When the belligerent Ben-Hadad I sent him messengers threatening: ‘May the gods
do this to me and more if there are enough handfuls of rubble in Samaria for
all the people in my following [i.e. my massive army]’ (1 Kings 20:10), Ahab
answered: ‘The proverb says: The man who puts on his armour is not the one who
can boast, but the man who takes it off’ (v.11).
“It is a
pity”, wrote Rohl and Newgrosh,225 “that
Albright was unable to take his reasoning process just one step further
because, in almost every instance where he
detected the
use of what he called ‘Canaanite’ one could legitimately substitute the term ‘Hebrew’.”
Lab’ayu’s
son too, Mut-Baal - my tentative
choice for Ahaziah of Israel (c. 853 BC) …- also displayed in one of his
letters (EA 256) some so-called ‘Canaanite’ and mixed origin words. Albright noted
of line 13:226 “As already
recognized by the interpreters, this idiom is pure Hebrew”.

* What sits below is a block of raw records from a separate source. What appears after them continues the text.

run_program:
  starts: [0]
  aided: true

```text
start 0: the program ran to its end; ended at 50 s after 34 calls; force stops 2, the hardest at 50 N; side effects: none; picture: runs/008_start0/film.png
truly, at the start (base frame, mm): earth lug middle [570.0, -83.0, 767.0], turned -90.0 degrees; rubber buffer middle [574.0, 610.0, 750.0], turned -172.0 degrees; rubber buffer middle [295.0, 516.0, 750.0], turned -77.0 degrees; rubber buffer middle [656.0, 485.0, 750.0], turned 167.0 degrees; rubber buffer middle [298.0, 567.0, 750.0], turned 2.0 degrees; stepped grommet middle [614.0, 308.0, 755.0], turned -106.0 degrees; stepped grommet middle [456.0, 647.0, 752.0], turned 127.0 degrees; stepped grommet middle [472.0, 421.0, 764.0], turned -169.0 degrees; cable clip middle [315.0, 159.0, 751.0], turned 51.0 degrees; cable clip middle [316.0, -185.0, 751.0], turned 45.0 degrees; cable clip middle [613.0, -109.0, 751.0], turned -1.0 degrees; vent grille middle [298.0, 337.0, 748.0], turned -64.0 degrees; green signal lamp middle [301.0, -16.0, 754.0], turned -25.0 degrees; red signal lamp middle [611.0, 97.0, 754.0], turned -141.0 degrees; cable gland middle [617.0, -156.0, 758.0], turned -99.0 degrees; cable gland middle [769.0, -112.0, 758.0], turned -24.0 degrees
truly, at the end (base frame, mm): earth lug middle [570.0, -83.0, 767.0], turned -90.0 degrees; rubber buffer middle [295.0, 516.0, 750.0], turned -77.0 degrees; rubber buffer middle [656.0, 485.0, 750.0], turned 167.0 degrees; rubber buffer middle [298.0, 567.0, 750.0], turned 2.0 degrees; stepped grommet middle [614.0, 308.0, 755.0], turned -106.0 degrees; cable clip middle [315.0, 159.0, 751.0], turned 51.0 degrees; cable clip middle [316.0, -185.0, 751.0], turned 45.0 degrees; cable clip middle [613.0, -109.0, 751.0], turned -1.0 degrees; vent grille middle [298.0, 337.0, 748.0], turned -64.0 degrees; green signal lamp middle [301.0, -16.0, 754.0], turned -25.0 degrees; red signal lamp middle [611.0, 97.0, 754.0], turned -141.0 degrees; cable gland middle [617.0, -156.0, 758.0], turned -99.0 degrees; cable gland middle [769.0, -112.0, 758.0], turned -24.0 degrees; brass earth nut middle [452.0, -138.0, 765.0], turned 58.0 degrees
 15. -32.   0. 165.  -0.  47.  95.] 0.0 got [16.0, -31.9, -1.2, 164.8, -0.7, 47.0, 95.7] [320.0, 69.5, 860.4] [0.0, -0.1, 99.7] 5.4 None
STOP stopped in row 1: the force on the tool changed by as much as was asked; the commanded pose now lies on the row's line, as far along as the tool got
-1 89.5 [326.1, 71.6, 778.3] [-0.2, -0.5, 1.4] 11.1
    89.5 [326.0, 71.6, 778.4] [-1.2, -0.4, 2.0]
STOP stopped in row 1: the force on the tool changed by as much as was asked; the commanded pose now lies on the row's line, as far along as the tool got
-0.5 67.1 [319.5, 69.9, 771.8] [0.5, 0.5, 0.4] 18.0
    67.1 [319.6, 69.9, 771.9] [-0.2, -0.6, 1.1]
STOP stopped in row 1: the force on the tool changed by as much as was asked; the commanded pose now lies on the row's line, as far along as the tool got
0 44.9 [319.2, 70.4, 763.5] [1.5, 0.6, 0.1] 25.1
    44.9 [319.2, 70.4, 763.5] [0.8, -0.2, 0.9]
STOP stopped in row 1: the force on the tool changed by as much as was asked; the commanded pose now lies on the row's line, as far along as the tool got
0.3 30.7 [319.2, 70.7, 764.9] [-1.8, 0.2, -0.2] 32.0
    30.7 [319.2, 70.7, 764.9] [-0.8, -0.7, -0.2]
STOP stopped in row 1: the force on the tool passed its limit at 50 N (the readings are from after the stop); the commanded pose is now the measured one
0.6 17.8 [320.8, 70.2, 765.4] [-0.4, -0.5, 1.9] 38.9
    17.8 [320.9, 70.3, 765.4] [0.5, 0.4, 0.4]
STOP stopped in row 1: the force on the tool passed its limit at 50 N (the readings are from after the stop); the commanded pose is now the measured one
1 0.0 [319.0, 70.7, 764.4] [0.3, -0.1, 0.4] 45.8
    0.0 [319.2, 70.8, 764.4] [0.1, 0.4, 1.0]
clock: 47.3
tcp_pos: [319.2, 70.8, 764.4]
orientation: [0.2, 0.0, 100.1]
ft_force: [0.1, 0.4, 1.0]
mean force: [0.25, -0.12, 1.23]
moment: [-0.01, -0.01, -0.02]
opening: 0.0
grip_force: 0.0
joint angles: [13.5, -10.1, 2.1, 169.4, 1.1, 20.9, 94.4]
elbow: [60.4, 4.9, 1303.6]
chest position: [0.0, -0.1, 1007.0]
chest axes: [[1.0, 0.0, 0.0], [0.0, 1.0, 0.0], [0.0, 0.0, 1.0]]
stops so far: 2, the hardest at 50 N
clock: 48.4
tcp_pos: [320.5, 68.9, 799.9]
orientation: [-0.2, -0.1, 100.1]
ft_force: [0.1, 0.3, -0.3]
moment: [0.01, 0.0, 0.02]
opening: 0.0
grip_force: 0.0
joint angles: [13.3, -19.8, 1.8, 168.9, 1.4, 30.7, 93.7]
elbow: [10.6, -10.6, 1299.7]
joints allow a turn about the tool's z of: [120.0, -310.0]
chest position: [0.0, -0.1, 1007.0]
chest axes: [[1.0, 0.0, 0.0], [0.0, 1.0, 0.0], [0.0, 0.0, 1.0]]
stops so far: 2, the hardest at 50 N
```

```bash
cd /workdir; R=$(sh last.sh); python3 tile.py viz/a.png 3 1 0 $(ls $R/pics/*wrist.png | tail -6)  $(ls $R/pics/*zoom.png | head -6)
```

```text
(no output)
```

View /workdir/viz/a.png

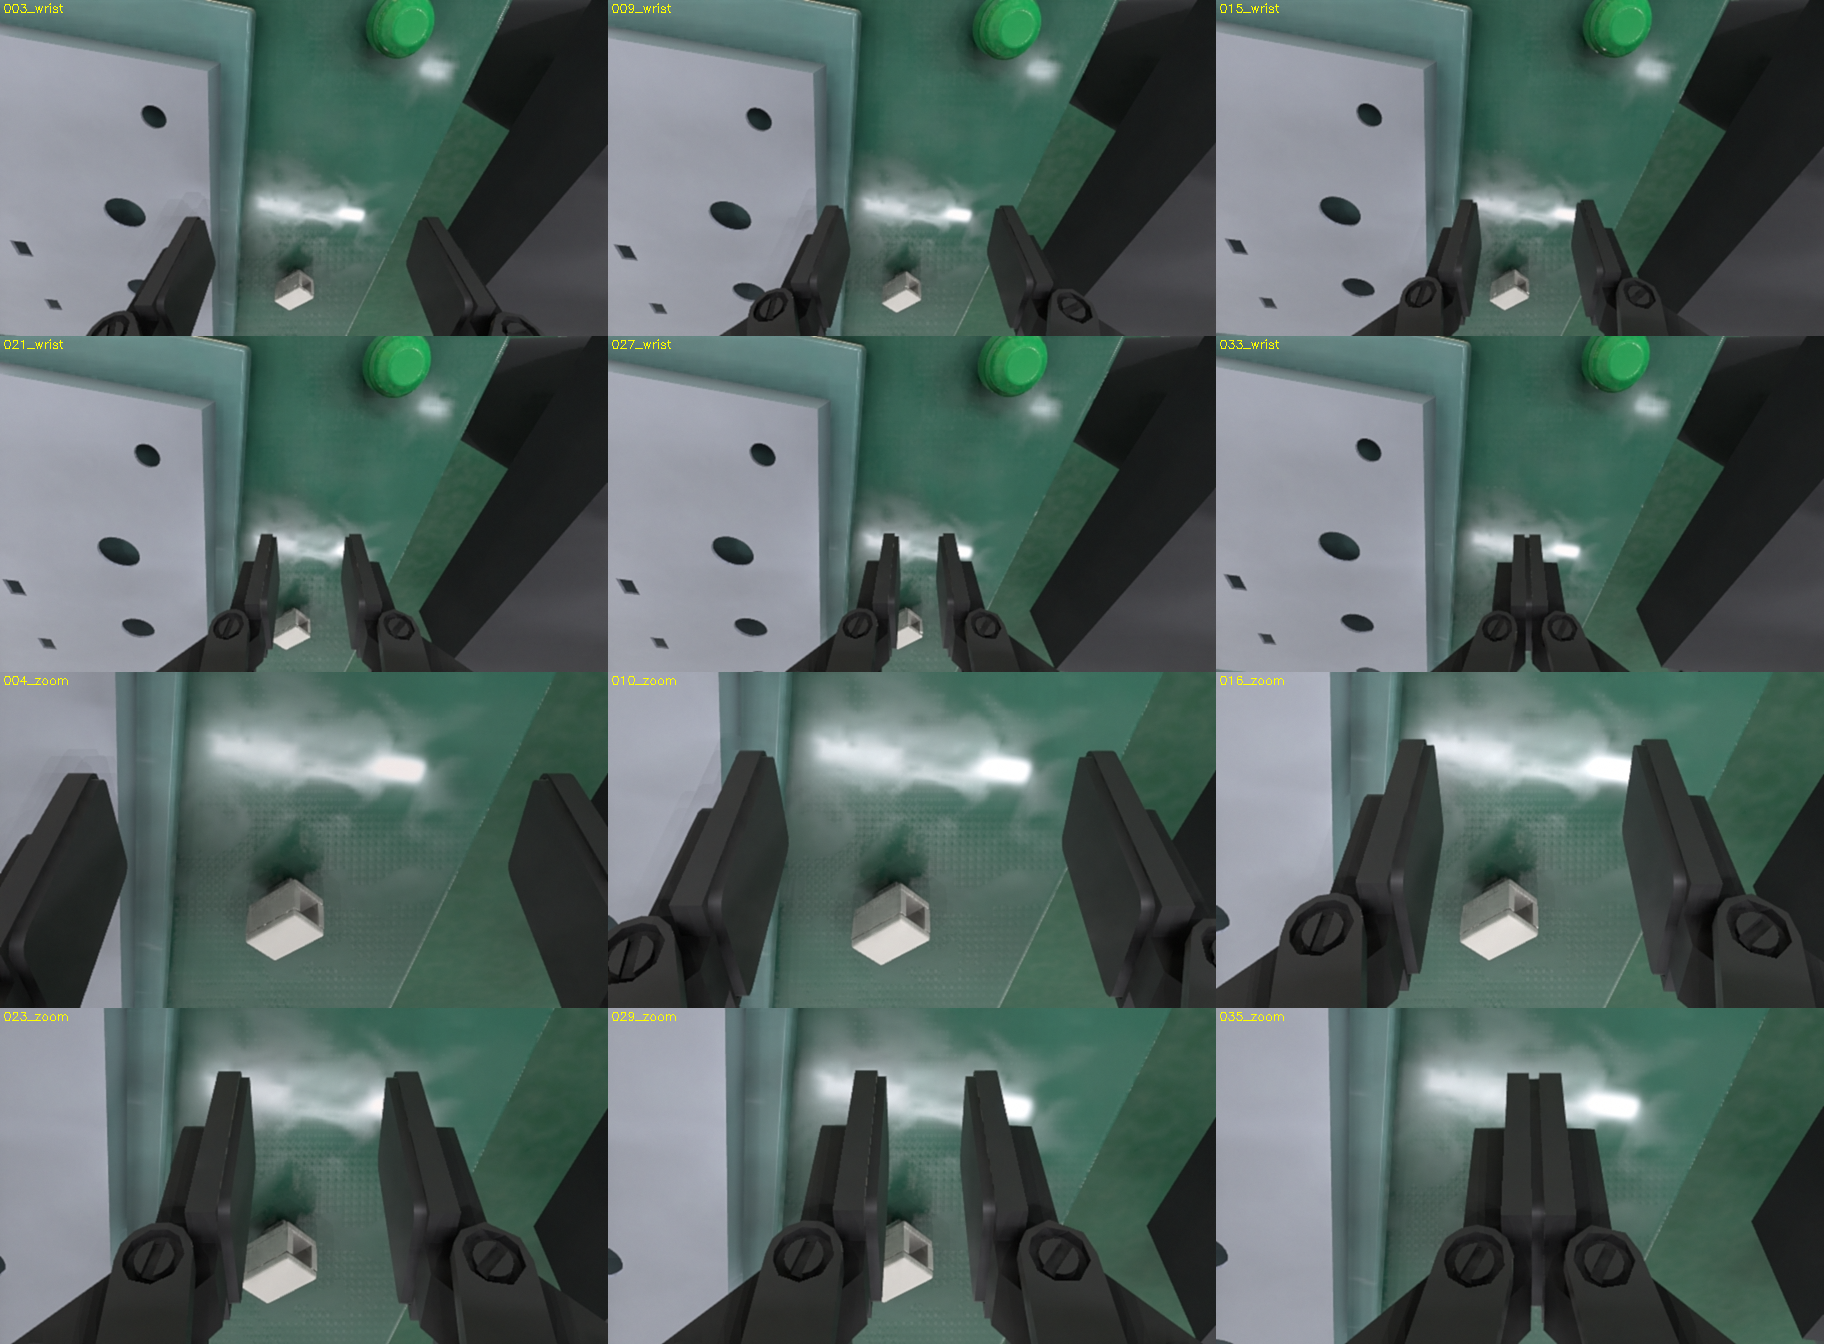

Albright even went very close to admitting that the local speech was
Hebrew:227
...
phonetically, morphologically, and syntactically the people then living in the district
... spoke a dialect of Hebrew (Canaanite) which was very closely akin to
that of
Ugarit. The differences which some scholars have listed between Biblical Hebrew
and Ugaritic are, in fact, nearly all chronological distinctions.
But even these
‘chronological distinctions’ cease to be a real issue in the Velikovskian context,
according to which both the EA letters and the Ugaritic tablets are re-located
to the time of the Divided Monarchy.